Scott County Auditor Roxanna Moritz said a lack of contested Statehouse races there may be part of the reason.

Black Hawk County Auditor Grant Veeder said he thinks the tightened time frame may be contributing to the lower early voting numbers.

“We’re looking like we probably won’t reach the same level that we had four years ago. We’re going to fall short of that,” he said. “I can’t do anything but give you my best guess, but it would appear to me that the shortened window had something to do with it.”

Iowa Secretary of State Paul Pate said the true impact of the shortened early voting period will not be known until after the election.

Pate, a Republican, initiated the legislation that ultimately contained the shortened period, but that element was not his recommendation; it was added later by Republican state legislators.

“I’m not sure we have an answer yet on that. We’re going to have to wait and give it some time to work itself through,” Pate said.

Polk County’s Fitzgerald said the shortened time frame has forced campaigns to rework their voting strategies.

Campaigns like to secure early votes — whether by mail or in-person — because it locks in the vote without having to contend with Election Day uncertainties. Securing early votes has played an increasing role in campaign strategy over the past decade.

By Friday, Iowa Democrats in 2018 already have surpassed their 2014 early vote totals an still had three more days. Democrats have held more than 50 early voting events during the period, a state party spokeswoman said.

“Iowa Democrats have put in the work. We’ve known from the start that this election was going to be an uphill climb, so we’ve had our noses to the grindstone for the past two years to produce results like this: more Democrats energized for the midterms than ever before,” Iowa Democratic Party state chairman Troy Price said in a statement. “I am incredibly proud of our campaigns and volunteers for the unprecedented effort they have put in to make sure that Iowans are heard at the ballot box this year, and I cannot wait to see the results of that work this coming Tuesday.”

Iowa Republicans are roughly on pace to post a similar early vote total to four years ago.

“Iowa Democrats are fired up to do one thing and one thing only: regain power in Des Moines and in Washington. If that happens, they will raise taxes and tear down the progress we have seen in Iowa and across the country,” Republican Party of Iowa state chairman Jeff Kaufmann said in a statement. “Because of the stakes, we’re not taking any votes for granted. If Republicans don’t turn out, we could lose everything we’ve worked so hard to accomplish over the last two years.”

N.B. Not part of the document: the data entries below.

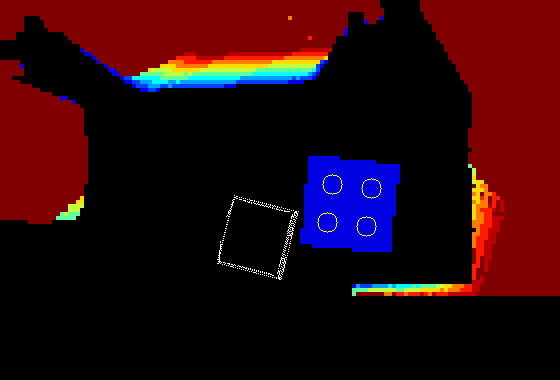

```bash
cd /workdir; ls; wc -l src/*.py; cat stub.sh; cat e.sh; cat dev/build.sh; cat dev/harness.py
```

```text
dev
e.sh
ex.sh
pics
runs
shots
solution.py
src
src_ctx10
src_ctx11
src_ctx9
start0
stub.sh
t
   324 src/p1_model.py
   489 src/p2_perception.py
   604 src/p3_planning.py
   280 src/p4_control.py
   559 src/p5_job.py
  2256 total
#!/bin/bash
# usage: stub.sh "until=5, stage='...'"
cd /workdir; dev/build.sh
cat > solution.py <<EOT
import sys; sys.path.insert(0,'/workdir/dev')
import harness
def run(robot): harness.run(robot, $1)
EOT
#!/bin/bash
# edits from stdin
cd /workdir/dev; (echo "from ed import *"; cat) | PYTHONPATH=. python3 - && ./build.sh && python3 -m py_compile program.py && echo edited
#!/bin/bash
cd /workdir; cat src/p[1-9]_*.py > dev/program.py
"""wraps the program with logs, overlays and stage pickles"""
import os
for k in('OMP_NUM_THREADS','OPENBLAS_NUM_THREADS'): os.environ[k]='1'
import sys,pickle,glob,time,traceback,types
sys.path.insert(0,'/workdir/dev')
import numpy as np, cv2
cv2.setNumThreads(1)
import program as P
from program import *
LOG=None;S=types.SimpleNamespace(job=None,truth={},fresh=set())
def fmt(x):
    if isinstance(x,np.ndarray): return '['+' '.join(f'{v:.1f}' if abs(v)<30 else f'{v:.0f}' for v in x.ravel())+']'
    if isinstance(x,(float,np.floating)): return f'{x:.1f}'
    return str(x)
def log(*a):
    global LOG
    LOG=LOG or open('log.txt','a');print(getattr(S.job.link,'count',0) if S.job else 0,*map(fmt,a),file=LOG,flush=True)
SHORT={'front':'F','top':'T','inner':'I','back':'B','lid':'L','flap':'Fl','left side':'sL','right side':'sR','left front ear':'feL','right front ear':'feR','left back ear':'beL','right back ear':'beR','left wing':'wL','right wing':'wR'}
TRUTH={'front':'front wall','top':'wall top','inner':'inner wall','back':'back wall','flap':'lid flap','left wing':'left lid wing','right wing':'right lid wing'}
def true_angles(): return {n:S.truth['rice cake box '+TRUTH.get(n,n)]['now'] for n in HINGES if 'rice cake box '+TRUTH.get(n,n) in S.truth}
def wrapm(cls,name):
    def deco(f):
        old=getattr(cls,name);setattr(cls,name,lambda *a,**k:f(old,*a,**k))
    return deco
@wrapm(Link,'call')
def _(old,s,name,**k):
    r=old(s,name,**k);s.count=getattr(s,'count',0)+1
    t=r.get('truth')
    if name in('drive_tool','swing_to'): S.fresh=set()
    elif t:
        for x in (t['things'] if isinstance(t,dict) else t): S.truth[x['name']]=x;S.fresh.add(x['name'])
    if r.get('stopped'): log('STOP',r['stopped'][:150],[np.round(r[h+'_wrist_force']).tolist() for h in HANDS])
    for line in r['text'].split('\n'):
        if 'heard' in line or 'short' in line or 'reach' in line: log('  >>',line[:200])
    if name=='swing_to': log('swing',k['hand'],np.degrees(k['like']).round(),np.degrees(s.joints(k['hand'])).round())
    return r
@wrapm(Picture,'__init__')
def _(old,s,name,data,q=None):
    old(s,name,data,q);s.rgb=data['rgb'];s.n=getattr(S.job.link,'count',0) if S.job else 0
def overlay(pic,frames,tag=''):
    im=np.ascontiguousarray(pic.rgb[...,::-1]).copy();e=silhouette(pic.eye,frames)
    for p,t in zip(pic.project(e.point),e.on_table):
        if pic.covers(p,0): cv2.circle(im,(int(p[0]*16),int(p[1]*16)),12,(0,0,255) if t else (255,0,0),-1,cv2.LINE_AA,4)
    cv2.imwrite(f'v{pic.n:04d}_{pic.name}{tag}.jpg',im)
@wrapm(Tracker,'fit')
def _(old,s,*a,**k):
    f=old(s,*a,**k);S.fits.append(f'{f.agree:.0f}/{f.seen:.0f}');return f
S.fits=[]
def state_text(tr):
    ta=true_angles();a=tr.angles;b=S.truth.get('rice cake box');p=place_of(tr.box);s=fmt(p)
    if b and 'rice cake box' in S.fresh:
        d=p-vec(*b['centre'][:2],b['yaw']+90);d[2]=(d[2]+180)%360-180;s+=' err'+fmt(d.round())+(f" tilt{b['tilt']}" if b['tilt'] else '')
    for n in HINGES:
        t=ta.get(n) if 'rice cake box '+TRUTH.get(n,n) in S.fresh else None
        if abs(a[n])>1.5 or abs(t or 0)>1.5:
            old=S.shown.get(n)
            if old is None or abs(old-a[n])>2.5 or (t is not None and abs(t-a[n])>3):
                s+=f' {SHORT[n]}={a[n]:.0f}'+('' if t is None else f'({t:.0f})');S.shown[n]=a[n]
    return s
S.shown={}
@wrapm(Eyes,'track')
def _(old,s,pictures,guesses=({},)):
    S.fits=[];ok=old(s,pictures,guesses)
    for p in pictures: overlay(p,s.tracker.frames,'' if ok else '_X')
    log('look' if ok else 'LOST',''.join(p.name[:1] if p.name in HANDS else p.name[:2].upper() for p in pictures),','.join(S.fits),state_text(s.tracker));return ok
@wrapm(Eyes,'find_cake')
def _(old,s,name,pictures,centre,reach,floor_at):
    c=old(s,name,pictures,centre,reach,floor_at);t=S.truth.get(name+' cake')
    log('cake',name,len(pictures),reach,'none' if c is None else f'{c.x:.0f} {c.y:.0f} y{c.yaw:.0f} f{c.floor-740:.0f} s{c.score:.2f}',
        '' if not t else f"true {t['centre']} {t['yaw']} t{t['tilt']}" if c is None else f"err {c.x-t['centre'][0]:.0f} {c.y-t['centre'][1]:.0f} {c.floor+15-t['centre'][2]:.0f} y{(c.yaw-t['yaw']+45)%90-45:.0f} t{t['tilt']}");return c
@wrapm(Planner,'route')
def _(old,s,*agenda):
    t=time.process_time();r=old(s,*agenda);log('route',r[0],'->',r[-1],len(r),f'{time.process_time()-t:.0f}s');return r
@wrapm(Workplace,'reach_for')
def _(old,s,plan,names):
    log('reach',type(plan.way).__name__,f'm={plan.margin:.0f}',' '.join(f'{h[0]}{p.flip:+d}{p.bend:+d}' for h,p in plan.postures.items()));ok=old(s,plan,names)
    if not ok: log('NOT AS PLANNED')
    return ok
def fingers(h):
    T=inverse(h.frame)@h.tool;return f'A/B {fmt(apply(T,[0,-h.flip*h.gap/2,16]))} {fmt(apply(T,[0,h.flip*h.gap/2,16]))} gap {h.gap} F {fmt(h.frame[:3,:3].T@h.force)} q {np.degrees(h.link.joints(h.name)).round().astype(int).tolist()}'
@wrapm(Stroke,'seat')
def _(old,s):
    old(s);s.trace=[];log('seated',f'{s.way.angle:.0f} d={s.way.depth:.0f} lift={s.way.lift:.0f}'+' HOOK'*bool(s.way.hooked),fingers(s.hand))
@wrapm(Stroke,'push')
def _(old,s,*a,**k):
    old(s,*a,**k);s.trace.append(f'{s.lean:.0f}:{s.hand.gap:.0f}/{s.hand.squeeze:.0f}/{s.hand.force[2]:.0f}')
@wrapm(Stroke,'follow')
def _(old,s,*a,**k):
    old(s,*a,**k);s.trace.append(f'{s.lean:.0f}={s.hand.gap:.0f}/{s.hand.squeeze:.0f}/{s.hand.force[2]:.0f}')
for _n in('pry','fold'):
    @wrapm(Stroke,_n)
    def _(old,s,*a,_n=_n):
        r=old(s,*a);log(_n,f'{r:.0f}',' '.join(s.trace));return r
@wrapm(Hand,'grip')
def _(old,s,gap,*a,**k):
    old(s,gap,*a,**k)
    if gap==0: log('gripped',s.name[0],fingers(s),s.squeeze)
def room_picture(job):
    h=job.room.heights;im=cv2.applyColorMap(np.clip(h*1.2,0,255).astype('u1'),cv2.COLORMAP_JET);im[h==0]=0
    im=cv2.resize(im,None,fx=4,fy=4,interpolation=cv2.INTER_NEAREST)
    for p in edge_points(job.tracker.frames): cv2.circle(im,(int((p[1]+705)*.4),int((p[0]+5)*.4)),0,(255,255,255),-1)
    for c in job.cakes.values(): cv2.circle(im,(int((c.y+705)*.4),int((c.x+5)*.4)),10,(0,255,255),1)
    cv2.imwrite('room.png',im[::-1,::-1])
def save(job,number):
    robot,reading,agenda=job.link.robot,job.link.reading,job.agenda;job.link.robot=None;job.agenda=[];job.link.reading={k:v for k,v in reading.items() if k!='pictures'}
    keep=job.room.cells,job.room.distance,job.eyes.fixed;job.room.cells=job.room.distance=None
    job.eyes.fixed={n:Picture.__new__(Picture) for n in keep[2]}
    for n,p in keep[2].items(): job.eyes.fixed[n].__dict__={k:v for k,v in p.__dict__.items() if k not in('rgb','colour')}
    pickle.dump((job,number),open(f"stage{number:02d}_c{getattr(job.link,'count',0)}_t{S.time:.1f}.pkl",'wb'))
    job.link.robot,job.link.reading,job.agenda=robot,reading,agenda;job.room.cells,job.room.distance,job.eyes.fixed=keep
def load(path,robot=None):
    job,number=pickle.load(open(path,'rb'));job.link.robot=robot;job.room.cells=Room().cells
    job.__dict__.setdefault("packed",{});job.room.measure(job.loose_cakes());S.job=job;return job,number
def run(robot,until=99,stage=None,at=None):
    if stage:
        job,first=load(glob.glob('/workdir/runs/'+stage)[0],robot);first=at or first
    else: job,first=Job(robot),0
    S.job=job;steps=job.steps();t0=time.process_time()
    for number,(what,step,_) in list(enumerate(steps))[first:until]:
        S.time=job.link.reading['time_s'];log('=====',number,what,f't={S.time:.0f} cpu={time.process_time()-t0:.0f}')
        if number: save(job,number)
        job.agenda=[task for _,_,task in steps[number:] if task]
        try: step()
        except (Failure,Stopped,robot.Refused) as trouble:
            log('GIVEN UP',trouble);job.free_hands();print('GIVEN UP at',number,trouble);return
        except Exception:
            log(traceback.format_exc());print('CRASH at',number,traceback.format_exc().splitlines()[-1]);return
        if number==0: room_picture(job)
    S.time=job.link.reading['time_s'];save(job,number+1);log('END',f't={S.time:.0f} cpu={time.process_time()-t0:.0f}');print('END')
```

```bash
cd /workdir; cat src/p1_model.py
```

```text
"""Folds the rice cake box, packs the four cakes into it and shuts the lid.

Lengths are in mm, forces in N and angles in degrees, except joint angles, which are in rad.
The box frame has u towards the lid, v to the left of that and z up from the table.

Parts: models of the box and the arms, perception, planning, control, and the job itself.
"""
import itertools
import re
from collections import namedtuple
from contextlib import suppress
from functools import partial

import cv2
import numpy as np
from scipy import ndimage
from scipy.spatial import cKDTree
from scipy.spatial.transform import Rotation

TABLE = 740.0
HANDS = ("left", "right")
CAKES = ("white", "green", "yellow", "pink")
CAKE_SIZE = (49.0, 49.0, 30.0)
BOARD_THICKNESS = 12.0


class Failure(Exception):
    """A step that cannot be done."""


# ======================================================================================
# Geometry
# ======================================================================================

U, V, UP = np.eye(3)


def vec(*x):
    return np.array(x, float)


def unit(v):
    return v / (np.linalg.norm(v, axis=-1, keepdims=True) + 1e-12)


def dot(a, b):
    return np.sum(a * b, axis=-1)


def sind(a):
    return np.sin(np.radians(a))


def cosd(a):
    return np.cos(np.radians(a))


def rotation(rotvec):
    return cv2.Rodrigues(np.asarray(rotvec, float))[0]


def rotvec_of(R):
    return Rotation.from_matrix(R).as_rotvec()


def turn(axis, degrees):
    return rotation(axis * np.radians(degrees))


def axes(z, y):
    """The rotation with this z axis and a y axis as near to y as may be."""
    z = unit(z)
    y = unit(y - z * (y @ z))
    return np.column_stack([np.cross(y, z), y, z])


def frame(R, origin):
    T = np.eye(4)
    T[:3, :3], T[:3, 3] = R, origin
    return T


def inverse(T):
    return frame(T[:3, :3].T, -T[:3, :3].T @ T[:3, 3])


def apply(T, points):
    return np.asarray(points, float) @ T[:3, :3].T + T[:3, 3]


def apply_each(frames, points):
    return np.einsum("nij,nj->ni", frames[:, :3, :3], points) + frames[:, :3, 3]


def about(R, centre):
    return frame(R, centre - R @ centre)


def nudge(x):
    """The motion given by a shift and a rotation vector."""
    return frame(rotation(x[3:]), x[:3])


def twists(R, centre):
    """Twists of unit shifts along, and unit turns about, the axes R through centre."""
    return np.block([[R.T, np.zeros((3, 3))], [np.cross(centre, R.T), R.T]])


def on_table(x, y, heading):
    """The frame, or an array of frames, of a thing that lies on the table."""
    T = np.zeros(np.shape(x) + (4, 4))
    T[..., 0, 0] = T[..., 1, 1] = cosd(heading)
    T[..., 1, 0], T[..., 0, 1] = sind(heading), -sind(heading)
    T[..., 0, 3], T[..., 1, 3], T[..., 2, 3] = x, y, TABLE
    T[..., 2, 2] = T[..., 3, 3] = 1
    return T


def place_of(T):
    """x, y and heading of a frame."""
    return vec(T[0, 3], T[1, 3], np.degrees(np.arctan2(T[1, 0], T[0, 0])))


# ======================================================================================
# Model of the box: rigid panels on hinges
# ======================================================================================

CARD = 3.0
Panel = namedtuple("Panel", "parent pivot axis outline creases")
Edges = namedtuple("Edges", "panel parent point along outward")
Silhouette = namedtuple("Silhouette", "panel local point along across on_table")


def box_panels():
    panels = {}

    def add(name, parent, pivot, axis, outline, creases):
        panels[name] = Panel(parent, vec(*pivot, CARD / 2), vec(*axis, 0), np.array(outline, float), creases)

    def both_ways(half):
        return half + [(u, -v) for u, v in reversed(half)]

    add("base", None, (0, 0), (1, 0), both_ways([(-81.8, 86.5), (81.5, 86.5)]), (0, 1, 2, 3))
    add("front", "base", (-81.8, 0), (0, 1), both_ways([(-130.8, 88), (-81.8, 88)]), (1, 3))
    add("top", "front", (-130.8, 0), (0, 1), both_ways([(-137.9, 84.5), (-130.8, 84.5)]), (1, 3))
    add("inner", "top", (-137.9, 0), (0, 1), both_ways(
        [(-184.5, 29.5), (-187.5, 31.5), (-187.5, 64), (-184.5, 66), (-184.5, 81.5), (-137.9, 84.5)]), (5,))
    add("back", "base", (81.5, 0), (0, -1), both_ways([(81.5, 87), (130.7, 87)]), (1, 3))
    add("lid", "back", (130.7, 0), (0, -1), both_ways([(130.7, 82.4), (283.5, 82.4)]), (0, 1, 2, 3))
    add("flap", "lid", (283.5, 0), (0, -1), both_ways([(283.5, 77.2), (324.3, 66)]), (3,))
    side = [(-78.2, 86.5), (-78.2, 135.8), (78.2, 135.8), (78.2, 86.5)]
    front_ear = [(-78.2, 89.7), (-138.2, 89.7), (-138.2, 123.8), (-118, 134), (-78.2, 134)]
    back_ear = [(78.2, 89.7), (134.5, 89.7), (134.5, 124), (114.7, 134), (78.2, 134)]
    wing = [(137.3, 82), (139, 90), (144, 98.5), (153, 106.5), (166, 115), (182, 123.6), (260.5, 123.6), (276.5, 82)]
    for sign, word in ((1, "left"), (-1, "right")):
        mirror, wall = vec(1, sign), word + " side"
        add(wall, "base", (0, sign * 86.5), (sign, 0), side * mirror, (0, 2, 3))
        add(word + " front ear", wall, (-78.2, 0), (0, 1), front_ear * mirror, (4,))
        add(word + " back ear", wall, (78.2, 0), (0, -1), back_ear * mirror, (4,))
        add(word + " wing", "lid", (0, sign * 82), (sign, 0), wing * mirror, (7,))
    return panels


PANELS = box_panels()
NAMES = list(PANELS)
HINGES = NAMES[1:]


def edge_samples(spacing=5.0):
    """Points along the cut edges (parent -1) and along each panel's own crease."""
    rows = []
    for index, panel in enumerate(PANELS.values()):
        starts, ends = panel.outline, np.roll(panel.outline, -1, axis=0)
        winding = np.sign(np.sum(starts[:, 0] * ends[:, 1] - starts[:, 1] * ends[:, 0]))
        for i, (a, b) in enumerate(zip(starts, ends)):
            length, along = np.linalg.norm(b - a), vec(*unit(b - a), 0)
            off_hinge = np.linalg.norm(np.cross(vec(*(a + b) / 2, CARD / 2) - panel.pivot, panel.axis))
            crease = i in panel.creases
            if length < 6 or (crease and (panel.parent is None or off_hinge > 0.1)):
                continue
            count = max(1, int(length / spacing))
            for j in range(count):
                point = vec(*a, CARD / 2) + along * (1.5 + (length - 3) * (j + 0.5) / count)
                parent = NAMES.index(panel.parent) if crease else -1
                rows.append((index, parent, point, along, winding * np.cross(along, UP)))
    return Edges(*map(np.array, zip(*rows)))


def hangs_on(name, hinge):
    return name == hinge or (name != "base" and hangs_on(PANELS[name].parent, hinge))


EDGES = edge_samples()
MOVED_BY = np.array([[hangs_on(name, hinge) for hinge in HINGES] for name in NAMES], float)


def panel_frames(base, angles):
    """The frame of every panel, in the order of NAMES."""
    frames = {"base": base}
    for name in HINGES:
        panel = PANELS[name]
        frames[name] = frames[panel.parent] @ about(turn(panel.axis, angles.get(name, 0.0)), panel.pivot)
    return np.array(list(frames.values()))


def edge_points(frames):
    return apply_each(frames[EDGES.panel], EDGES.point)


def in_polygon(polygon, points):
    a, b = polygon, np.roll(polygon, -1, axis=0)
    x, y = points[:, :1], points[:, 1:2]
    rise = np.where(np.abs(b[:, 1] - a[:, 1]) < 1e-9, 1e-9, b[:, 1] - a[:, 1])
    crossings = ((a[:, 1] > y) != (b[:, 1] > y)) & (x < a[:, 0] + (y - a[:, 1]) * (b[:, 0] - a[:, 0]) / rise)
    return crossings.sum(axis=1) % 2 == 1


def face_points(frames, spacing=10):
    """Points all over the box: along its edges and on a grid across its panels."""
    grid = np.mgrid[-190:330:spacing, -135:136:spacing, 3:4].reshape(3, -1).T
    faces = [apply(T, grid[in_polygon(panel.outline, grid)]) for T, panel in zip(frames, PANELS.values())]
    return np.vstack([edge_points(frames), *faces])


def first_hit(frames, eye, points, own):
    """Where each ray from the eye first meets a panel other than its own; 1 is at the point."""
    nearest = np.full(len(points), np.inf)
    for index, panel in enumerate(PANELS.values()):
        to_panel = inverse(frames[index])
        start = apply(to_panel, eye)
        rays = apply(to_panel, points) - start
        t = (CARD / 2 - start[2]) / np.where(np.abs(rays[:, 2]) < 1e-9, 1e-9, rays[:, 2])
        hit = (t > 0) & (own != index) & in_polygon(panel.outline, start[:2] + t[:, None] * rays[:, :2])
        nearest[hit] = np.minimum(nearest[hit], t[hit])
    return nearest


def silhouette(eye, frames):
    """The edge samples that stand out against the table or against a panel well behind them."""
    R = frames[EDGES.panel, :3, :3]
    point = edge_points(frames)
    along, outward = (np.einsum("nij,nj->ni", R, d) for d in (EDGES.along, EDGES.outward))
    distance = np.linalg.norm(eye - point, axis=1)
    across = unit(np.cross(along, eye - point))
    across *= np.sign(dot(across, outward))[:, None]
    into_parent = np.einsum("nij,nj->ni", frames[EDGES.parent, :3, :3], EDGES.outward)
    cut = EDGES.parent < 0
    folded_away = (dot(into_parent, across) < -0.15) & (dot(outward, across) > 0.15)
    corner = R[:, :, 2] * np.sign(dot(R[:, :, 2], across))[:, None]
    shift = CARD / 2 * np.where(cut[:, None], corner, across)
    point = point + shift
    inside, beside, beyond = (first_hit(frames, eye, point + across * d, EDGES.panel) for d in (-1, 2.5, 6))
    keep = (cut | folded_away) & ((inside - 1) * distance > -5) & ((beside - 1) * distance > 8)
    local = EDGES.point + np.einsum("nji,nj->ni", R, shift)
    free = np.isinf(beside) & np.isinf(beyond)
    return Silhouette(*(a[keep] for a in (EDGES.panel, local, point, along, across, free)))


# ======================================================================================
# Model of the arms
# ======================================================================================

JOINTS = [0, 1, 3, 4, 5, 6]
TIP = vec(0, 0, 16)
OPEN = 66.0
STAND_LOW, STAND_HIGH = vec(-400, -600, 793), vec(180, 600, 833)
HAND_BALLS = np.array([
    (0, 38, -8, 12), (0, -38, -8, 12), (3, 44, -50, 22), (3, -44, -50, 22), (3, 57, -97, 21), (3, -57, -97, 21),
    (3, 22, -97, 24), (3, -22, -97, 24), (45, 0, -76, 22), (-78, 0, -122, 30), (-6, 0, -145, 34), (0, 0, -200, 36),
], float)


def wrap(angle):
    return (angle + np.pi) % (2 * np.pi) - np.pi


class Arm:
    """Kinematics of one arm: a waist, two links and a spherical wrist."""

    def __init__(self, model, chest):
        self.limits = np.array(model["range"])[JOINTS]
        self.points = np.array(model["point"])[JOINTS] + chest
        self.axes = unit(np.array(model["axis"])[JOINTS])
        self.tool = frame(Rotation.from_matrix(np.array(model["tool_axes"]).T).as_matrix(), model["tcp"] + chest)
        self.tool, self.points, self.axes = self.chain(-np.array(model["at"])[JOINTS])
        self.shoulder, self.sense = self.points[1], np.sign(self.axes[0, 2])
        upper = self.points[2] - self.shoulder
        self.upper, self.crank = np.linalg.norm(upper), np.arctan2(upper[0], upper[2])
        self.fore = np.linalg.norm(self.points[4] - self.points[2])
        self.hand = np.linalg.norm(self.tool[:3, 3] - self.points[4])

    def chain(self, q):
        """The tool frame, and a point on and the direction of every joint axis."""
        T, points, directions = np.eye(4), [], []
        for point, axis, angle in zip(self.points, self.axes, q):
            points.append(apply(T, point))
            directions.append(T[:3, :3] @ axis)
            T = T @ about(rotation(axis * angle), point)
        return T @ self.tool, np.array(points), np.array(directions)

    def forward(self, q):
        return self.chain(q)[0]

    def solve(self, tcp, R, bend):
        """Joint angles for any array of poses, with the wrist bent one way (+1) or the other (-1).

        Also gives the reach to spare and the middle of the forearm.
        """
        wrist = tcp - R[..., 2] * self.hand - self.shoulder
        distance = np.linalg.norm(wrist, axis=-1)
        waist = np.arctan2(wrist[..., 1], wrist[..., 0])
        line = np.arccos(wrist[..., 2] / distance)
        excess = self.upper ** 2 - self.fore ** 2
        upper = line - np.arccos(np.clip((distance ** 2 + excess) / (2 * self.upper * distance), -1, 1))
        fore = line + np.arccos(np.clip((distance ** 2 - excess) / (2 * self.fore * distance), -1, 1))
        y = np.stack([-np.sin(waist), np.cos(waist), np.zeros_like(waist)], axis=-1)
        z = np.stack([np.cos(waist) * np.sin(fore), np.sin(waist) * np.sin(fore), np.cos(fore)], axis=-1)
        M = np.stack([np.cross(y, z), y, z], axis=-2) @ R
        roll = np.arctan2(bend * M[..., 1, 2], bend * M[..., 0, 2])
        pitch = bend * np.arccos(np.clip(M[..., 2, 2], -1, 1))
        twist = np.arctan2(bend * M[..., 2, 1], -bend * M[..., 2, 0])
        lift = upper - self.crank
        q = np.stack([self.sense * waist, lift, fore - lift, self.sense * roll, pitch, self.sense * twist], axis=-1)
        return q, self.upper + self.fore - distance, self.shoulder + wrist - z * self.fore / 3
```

Elections officials and political scientists say early voting numbers cannot predict the outcome, but can help indicate voter interest.

“I think it tells us that the interest is high, potentially higher than it was in 2014,” said Christopher Larimer, a political-science professor at the University of Northern Iowa. “And I think it tells us that turnout potentially could be up overall compared to the last midterm election. Beyond that, it’s hard to know.”

Mitchell Schmidt of The Gazette contributed to this report.